EDTC 300

The Rotary Telephone is Not Technology

“NUM.2018.016.001 Dr Lyon Telephone” by navalunderseamuseum is licensed under CC BY 2.0

“Technology is anything that wasn’t around when you were born”

~Alan Kay

When I first heard this quote at the beginning of my EDTC 300 class the other evening, I honestly thought it was ridiculously illogical. In my mind, technology was technology. I did not see how it made sense to imply that a tablet or smartphone would not be considered technology by the next generation of kids. As the lecture went on though, we began to talk about how technology has changed and emerged over the last 50 or so years, and I came to a realization. I have never once considered or referred to a rotary telephone as technology. In fact, I do not think I have ever referred to any kind of chorded or landline phone as technology. Back in the 1940’s, however, the rotary telephone was viewed as a remarkable new and emerging technology, as you can see in the video below.

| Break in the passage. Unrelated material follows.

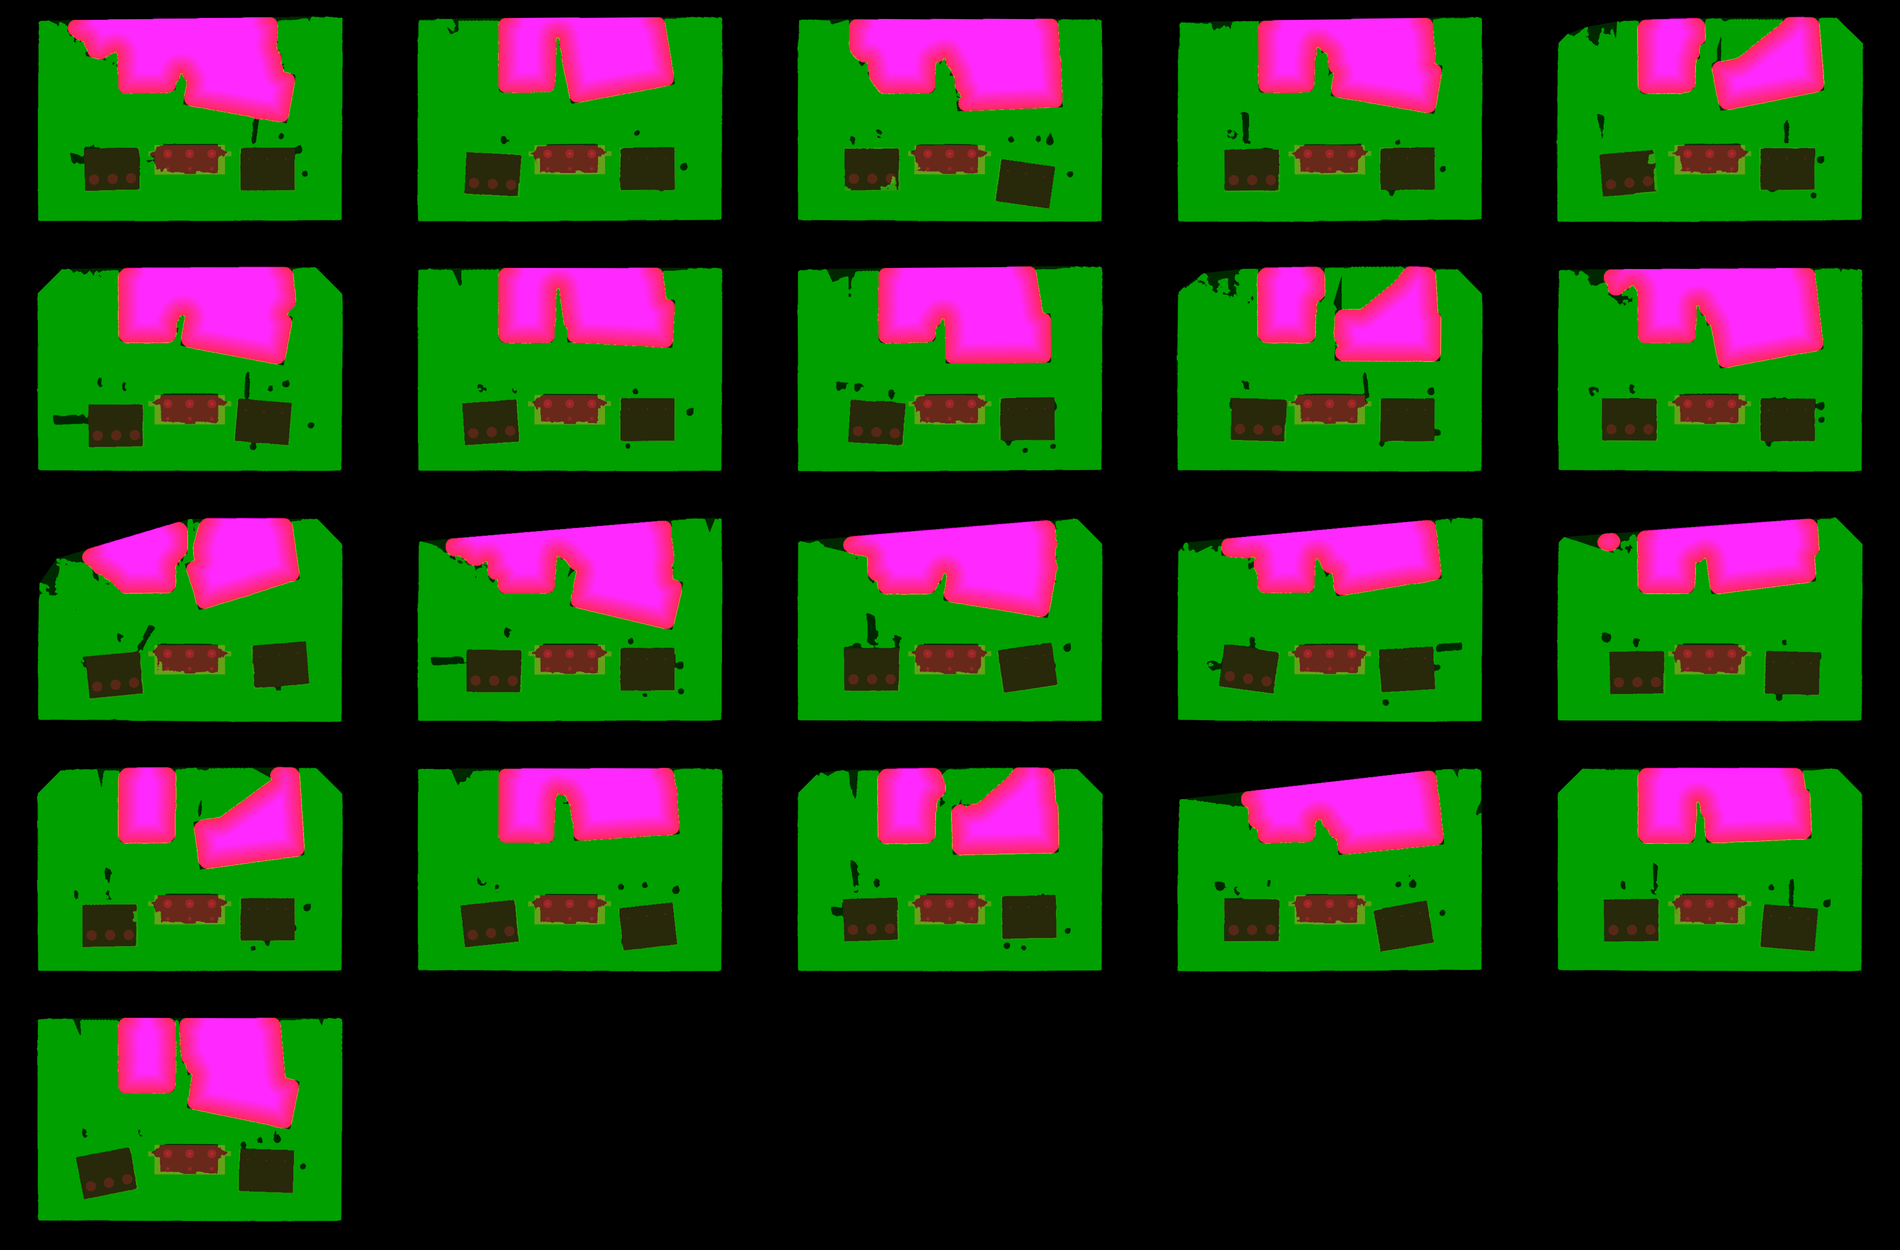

Does this mean that children born today will not consider an iPhone to be technology? While this may seem crazy, it is possible. We can only imagine what smartphones could be capable of doing in the future or which tech companies will be popular 15 to 20 years from now. Technology is constantly changing, and it is up to us as educators to keep up with it all.

One of the most notable changes technology has brought within my lifetime is the ability for participatory culture. YouTube, social media, and online blogs are just a few examples of technologies that have transformed the way we receive information and form opinions on various topics. These platforms have allowed for anyone with access to the internet to share, upload, and view anything from educational videos to memes like Nyan Cat.

In this video, Michael Wesch provides an excellent example of the power participatory culture holds. He explains how YouTube had provided more content in the last six months than ABC had created over the last sixty years. Keep in mind that this video is from 2008, so you can only imagine what the statistics would be like today. The fact that YouTube’s content is entirely user-generated demonstrates how much control mass media has now lost over the information people are viewing, as well as what they are thinking about that information.

So, what does this all mean for me as a future educator? Well, my future students will have grown up in a completely participatory and digital world. They will likely not even be able to imagine what it would have been like to live during a time when people were not able to share information, thoughts, or opinions online. I believe that this will require classrooms to shift away from traditional methods of teaching and learning. The idea that a teacher is all-knowing and the structure where teachers provide students with their knowledge on a subject clash with this new culture of participation students will be accustomed to. Students will want to participate within the classroom, much like they do online. Education will have to become more about teaching students how to analyze the information they acquire and form their own opinions on it, rather than providing students with the information from a textbook.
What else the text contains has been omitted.